I plan to make a mycorrhizal system in the gallery, that is, a system in which fungus and plants have a symbiotic relationship. A challenge with this is that most mycorrhizal fungus doesn’t form visible mushrooms, either at all or only after having developed a medium- to long-term relationship with its plant partner. After consulting with Adrian Ogden at https://www.gourmetmushrooms.co.uk, I have decided to grow morels, which should create microsclerotia – yellow to orange bumps containing a concentration of nutrients. I have not grown morels before. Adrian says my substrate should be colonised in 5-6 days, but so far it only looks about 30% colonised; I will consult with him on ready it is ready for the next stage, the shock, when you drop the temperature in order to stimulate the next stage of growth.

I am also growing:

  • pink and grey oysters
  • Reishi – medicinal, traditionally given as gifts, but probably won’t fruit in time
  • Enoki – edible, known as the winter mushroom, will even fruit in the fridge. Again, I don’t know if these will fruit in time
  • Shaggy Inkcap – this is said to be fast colonising, and I am optimistic that it may fruit within the week

I am trying these on various different substrates, and using two different pasteurisation methods – a rough and ready soak and drain, and a more precise attempt to get a 1:1 ratio of substrate to boiling water.

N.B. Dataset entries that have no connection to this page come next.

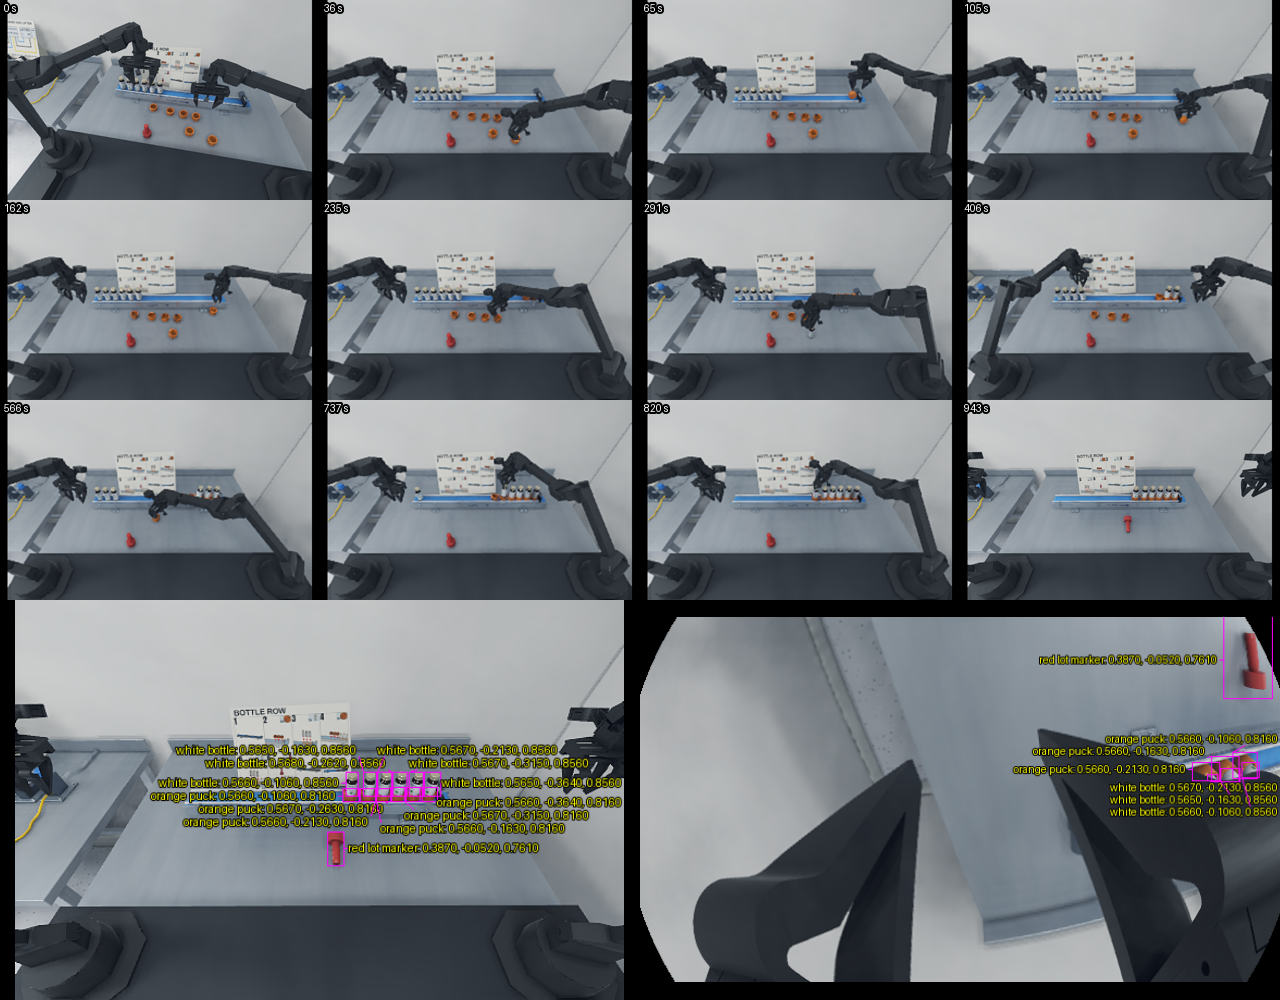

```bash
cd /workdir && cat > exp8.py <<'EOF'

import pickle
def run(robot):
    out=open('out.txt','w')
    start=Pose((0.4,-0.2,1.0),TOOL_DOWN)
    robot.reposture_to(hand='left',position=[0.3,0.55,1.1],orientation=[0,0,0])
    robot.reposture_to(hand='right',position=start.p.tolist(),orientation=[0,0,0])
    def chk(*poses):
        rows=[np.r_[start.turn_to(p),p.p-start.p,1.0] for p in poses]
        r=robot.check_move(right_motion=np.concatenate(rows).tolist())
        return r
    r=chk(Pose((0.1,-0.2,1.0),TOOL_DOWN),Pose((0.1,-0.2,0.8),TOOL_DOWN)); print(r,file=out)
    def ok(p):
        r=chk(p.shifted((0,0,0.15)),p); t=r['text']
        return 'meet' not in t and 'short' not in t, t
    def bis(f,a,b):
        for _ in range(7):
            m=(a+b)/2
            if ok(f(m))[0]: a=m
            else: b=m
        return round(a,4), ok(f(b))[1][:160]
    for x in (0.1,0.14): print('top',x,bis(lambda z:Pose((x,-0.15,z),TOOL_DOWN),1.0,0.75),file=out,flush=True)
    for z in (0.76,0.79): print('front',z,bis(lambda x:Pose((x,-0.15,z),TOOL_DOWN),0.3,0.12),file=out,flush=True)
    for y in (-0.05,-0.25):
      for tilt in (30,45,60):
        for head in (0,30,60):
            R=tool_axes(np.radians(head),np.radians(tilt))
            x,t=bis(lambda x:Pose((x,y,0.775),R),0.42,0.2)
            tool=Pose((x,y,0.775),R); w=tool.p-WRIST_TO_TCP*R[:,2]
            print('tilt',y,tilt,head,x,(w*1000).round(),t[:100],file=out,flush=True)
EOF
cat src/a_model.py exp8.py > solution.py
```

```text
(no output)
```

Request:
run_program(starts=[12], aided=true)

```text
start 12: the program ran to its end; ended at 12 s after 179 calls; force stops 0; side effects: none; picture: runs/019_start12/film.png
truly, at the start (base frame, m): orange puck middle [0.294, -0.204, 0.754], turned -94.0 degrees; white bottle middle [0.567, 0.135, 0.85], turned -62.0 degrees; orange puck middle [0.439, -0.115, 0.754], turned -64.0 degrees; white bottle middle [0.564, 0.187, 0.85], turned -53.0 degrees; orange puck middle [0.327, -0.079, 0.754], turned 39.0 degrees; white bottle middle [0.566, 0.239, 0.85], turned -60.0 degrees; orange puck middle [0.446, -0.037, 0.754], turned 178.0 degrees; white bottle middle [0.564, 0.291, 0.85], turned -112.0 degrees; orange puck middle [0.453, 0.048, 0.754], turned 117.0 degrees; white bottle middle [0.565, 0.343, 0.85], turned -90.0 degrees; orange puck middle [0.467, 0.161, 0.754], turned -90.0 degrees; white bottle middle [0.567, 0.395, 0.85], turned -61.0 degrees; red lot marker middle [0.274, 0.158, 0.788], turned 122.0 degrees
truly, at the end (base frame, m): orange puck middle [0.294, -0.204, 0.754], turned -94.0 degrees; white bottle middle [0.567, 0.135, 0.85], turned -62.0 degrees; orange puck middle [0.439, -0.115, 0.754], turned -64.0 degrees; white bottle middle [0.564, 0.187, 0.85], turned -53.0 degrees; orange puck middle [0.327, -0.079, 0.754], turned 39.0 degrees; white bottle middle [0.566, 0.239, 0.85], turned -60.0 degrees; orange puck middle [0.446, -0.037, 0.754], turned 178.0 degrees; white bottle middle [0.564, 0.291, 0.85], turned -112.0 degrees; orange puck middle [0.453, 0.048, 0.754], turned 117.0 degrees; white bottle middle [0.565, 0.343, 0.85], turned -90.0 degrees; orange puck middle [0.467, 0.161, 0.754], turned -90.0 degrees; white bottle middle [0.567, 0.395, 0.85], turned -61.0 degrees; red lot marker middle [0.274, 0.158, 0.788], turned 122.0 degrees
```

I also have another eight species to start off, which have different coloured spores that I thought I could harvest and use with tempera in a painting. But what I’ve learned – yet again – is that everything takes far longer than I expect. Last week I set up 11 growing trials of morels, reishi and enoki, and the whole process took 12 hours. In addition, all the trials have to be monitored, and once the mushrooms start forming they have to be kept just the right amount of moist. So I am considering holding off on these extra species – after all, I don’t even currently plan to make a painting; it was a late night bit of excitement at possibility. On the other hand, there’s no point them going to waste, so I will probably start them off next week.

My plan for the artwork is that it will be both a mycorrhizal system and a diagram something relating to mutual aid.

As a mycorrhizal system, it will feature morels and saplings of some of the trees that morels typically grown in association with – ash, oak and sycamore. My good friend the excellent Jed Picksley is going to pick me some saplings from Earthworm Housing Co-op in Herefordshire where she lives, and fellow occupant and permaculture teacher Tomas Remiarz will drive them up to me. (I already have hazel and holly saplings from my garden, but they do not seem to form particularly mycorrhizal associationsn and certainly not with morels – may be worth a punt though). At the end of the exhibition, people can take the trees, whose future growth will hopefully be accompanied by fine crops of morels.

The work is also likely to feature oyster mushrooms, for their detoxification properties, beauty and ease of growing. And possibly plantains (plantago lanceolata), which I can get from my garden and which have a very strong affinity with mycorrhizae. I have been told this by the soil scientist Richard Bardgett, who I met to talk about the subsoil realm last week; apparently plantago is frequently used in experiments with mycorrhizae.

Possible subjects of the diagram are:

  • the soil food web
  • the resources pentagon
  • the town of Sinshan in Ursula le Guin’s classic of future anthropology Always Coming Home
  • the carbon cycle

I am quite stuck on this bit at the moment.